Terdengar suara bising kedua orang tua-ku tepat di bawah kamarku. Seperti biasa, mereka sibuk dengan masalah mereka, adu mulut tanpa henti, tak tentu siapa yang akan mengalah, berebut gelar kemenangan serta pengakuan dari pihak lawan. Melupakan waktu, melupakan keadaan rumah, melupakan diriku sebagai anak tunggal mereka. Setiap kali ada kesempatan, mereka selalu mempergunakannya untuk adu mulut, bahkan mereka tak akan pernah mengetahui jika kondisiku seperti ini, selalu ingin menyiksa dan disiksa.

Kutatap nanar beberapa bekas luka di tubuhku yang terlihat dari sudut pandang mataku. Luka-luka yang beberapa kali hampir memisahkan jiwaku dari ragaku. Masih dengan menikmati sayatan-sayatan di tubuhku, kubelah lemon yang telah kupersiapkan sebelumnya. Kuarahkan lemon itu tepat diatas luka sayat yang baru saja kubuat. Perlahan kuremas hingga air yang terkandung pada lemon itu menetes membasahi lukaku, menembus dagingku. Rasa perih yang teramat sangat menyeruak, membuatku meringis kesakitan. Sakit memang, namun juga membuatku puas. Aliran darah dari luka-luka tersebut belum juga berhenti, bercampur dengan air lemon. Dengan pandangan kagum, kulihat cairan berwarna merah pekat yang tanpa henti mengalir, warna kesukaanku.

"Jae!" teriak seseorang yang selalu memergokiku, menghentikan kebahagiaanku untuk menyiksa tubuh ini. Kekasihku, Yunho. Pertemanan sejak kecil, jarak rumah yang sangat dekat, sifatnya yang sangat memahamiku, seakan telah diatur sempurna oleh takdir. Ia menghampiriku, dengan hentakan langkah yang kuat, memperlihatkan kemarahannya.

"kau juga mau mencobanya? Siksalah aku.." kuukir senyum tipis pada bibirku, kuulurkan tanganku dengan sebilah pisau, mencoba menariknya untuk memberikan luka pada tubuhku. Ia menerima pisau itu, tetapi ia melemparkannya, menjauhkan benda tajam itu dari jangkauanku. Ia terduduk, menghampiriku, kemudian memelukku dengan erat.

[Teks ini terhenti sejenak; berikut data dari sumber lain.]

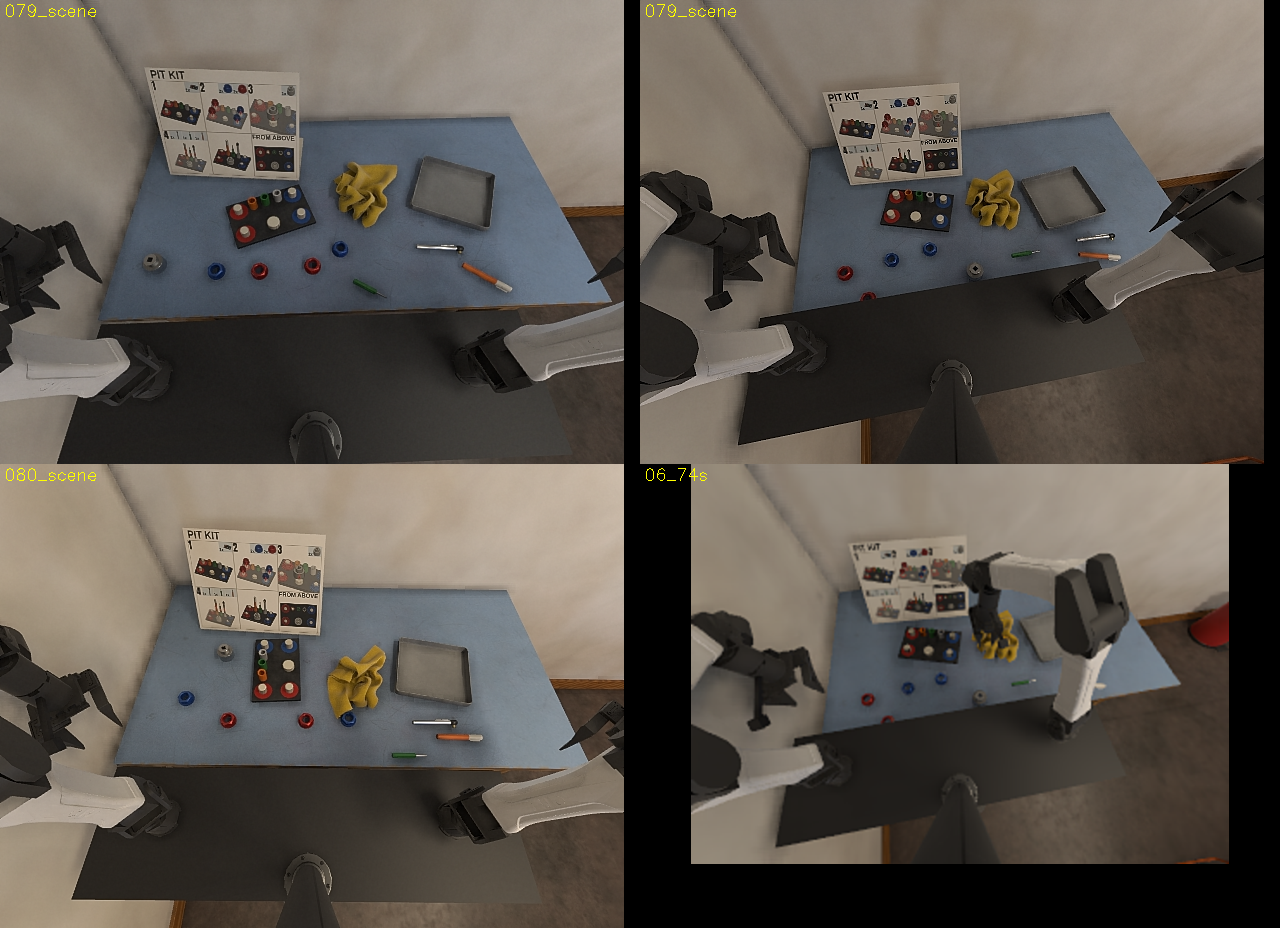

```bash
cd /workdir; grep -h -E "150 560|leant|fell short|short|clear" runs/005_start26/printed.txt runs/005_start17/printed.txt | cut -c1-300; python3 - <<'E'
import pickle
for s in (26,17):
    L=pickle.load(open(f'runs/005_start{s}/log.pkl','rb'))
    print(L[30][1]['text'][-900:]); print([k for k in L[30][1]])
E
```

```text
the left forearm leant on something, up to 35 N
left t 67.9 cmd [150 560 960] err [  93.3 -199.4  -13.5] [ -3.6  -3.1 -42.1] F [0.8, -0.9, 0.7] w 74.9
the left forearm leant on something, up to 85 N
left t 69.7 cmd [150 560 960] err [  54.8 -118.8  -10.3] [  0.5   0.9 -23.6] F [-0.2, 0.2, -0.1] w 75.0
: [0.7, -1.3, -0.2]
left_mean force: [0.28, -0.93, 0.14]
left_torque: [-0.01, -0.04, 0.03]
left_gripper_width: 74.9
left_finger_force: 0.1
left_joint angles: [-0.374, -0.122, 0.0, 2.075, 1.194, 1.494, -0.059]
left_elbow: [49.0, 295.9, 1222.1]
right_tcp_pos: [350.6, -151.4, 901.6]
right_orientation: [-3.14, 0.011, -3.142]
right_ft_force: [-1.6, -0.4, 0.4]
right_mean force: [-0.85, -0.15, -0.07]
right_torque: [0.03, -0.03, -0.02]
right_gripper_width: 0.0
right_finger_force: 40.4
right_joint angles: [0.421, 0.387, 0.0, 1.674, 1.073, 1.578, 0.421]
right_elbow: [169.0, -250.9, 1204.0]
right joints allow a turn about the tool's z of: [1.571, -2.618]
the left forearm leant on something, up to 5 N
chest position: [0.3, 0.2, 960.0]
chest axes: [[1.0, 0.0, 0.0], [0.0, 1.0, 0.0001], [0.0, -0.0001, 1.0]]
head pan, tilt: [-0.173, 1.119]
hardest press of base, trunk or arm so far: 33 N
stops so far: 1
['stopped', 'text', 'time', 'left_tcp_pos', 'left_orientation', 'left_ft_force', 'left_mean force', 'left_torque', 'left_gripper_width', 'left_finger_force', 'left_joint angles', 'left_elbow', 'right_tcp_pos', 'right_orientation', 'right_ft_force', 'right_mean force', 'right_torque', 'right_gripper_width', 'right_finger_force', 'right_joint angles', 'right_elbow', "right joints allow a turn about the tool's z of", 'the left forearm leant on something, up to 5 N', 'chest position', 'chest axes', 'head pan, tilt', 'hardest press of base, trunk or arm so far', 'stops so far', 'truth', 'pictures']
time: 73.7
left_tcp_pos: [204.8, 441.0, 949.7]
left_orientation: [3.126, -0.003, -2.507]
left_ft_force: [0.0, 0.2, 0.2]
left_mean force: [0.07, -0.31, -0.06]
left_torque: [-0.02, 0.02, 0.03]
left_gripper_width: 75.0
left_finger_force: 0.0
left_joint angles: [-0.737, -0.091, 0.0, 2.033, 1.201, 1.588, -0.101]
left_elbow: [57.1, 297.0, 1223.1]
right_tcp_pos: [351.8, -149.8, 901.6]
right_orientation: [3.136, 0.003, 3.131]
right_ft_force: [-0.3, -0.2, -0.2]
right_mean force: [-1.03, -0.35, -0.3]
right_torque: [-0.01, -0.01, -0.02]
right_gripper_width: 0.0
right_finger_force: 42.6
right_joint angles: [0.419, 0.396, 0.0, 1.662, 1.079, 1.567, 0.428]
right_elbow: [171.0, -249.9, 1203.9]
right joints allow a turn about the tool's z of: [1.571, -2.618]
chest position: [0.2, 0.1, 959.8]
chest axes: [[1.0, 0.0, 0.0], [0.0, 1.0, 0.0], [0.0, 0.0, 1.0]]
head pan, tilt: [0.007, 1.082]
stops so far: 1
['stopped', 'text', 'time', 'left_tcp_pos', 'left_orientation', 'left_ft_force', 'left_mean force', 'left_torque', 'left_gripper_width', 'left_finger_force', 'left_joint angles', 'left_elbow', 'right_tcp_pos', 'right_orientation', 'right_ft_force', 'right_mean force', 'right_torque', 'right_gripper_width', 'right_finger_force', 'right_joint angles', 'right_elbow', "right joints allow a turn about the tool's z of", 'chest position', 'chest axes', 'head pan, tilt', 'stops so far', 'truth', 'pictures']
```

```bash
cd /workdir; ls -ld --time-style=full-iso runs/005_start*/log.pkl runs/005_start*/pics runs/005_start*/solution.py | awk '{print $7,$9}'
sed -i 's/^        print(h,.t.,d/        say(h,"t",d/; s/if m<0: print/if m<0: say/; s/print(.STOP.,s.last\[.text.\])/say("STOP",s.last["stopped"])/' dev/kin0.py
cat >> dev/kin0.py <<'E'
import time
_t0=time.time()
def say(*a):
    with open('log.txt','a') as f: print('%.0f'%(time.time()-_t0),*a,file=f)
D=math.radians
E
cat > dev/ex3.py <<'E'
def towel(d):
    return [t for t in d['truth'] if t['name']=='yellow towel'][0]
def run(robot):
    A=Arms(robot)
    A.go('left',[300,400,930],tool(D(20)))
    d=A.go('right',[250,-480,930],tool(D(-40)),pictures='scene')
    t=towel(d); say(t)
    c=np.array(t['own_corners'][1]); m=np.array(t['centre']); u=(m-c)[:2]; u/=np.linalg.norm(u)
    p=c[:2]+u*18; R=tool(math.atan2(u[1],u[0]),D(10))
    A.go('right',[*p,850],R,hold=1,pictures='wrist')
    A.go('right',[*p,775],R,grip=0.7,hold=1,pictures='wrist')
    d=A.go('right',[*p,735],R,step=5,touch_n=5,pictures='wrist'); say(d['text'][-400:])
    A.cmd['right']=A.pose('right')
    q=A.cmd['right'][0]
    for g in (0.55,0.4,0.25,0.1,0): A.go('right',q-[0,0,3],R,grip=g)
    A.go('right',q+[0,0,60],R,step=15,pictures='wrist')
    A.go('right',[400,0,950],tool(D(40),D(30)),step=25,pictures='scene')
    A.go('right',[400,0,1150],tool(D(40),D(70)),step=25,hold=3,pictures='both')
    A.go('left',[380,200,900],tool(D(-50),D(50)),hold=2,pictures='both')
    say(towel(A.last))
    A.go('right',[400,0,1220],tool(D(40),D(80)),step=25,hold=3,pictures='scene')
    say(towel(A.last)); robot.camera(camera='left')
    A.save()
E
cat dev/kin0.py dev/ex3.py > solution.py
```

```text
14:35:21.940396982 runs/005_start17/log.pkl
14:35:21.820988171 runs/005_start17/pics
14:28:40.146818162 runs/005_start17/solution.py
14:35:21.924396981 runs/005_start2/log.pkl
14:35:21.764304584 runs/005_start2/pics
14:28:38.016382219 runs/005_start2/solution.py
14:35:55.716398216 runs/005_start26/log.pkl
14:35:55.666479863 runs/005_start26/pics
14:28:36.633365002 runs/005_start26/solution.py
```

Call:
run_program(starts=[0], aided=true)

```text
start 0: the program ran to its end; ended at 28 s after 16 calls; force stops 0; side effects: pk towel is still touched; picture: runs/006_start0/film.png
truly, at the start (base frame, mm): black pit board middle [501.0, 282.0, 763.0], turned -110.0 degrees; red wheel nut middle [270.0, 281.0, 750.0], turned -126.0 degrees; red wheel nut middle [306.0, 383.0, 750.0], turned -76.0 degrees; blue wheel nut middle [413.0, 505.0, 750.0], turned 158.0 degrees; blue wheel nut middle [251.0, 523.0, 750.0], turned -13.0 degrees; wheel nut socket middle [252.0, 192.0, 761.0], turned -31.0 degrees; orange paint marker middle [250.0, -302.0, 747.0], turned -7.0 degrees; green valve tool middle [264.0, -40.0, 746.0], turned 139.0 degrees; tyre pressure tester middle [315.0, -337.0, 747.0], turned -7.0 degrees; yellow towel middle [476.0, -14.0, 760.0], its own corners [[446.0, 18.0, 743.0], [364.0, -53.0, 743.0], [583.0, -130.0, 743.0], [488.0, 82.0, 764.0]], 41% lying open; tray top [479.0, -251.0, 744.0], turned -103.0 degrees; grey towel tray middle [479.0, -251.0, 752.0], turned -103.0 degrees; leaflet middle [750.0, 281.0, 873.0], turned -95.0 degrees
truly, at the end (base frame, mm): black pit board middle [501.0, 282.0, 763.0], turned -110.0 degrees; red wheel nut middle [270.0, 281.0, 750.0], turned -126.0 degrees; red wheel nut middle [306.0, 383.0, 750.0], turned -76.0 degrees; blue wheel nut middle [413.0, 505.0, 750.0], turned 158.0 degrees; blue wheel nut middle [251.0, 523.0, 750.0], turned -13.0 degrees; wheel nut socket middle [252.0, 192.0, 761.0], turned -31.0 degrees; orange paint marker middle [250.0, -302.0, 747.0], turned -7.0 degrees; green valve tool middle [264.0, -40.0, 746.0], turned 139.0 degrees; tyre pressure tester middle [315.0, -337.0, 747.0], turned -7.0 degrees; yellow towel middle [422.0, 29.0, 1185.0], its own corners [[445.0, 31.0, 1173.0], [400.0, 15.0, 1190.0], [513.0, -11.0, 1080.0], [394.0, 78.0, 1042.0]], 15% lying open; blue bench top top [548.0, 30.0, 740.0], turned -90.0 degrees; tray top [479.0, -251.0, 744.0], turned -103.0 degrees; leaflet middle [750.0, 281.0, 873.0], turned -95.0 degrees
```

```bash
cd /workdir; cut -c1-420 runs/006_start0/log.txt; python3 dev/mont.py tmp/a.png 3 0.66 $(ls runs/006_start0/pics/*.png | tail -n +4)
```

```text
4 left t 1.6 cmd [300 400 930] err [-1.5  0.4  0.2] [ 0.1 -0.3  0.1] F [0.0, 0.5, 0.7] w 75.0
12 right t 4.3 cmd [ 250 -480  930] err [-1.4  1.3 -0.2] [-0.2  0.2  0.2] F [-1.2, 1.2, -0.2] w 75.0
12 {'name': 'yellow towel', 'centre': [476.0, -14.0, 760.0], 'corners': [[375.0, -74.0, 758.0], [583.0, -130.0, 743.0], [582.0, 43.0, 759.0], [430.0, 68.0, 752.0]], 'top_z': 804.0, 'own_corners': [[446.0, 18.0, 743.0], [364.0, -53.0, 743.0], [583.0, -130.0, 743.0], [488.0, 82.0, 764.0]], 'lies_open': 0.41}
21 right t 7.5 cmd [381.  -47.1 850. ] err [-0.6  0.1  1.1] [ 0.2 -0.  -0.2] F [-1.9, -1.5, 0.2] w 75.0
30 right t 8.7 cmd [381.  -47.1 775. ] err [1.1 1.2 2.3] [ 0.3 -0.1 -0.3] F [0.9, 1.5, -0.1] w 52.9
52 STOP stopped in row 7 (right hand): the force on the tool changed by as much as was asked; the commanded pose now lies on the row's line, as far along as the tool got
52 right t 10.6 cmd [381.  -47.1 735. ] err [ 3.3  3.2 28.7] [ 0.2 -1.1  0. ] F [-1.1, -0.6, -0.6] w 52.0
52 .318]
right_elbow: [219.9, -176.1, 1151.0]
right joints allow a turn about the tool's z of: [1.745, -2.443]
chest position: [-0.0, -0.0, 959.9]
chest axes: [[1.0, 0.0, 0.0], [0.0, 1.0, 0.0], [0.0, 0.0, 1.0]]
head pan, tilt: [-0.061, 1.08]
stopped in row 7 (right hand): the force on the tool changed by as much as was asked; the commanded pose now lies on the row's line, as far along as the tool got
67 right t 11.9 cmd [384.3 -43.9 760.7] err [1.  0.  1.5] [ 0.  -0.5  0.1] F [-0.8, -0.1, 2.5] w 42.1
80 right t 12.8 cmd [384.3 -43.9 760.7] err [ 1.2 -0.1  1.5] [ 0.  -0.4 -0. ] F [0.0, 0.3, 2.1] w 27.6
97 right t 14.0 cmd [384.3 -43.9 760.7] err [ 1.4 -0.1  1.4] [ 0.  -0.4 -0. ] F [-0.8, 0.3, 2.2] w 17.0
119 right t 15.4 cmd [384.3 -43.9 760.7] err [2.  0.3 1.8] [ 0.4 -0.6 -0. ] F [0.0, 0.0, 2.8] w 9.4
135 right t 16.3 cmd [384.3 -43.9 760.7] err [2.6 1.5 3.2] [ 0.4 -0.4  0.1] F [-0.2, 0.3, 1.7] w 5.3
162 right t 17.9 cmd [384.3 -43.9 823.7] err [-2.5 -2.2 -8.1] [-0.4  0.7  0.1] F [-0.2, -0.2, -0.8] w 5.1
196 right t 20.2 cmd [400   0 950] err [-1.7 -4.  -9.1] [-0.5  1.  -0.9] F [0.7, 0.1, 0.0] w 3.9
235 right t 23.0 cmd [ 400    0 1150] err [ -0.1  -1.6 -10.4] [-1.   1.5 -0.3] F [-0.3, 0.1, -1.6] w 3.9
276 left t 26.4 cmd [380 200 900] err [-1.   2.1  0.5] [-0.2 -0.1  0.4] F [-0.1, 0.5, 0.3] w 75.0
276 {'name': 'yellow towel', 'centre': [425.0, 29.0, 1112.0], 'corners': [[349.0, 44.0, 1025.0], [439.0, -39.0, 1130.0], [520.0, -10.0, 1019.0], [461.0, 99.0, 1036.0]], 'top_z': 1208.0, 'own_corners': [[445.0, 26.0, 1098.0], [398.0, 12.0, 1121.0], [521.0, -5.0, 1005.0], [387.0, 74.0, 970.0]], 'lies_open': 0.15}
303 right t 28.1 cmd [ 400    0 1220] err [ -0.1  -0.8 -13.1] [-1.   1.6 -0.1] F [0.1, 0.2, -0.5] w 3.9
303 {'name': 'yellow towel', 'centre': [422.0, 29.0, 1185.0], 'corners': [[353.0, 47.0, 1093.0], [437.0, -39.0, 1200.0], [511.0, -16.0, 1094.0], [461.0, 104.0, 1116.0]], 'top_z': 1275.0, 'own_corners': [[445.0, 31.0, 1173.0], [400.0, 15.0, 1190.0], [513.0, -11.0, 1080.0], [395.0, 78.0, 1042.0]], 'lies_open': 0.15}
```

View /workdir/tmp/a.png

"bagaimana bisa aku akan melakukan itu padamu, hm? Meskipun kau memaksaku, aku tak akan mampu membuat goresan luka di tubuhmu." Ia mengeratkan pelukannya hingga nafasku tersendat menahan sesak.

"harus berapa kali aku memohon padamu agar kau tak menyakiti dirimu sendiri? Sampai kau benar-benar kehilangan nyawamu? Sampai kau mati meninggalkanku?" tanyanya diiringi dengan suara isakan kecil.

"Yun.."

"aku menyayangimu.." ucapnya lembut.

"kau milikku." Jawabku ketus.

"ya.. aku milikmu." perlahan ia merenggangkan pelukannya, menyentuh pipiku dengan lembut, kemudian pergi keluar dari kamarku untuk beberapa saat, serta kembali dengan kotak obat yang cukup besar. Mengeluarkan obat merah dan juga gulungan perban. Dengan hati-hati ia meneteskan obat merah, membalutnya dengan perban putih, membuatnya ternoda dengan warna merah. Kuperhatikan wajahnya, terlihat serius mengobati lukaku. Ia milikku, selamanya hanya untukku. Tawa maupun isak sedihnya adalah milikku.

Seorang gadis menghampiriku yang terduduk dalam kelas di saat sekolah telah usai. Yunho dan aku, kami berbeda kelas.

"bisakah aku berbicara denganmu, hanya berdua saja?" tanya gadis itu, seraya menarik dan memaksaku tanganku serta tubuhku mengikuti kehendaknya. Dengan malas, kuikuti langkah kakinya. Membawaku pada taman kecil di belakang sekolah. Ia menghentikan langkahnya tiba-tiba, membuatku membentur punggung kecilnya.

"cepatlah katakan apa maumu lalu jangan mengusikku lagi!" bentakku kasar.

"baiklah, sebelumnya, namaku adalah Go Ahra dan aku..."

"aku tak peduli dengan namamu." Jawabku ketus seraya menatapnya dengan pandangan jijik. Aku mengenal gadis ini, hanya sekedar tahu, karna ia adalah gadis yang super genit yang berani mendekati Yunho.

"menjauhlah dari Yunho." Pintanya.

"apa hak-mu?" dengan nada memuakkan kulontarkan pertanyaan padanya.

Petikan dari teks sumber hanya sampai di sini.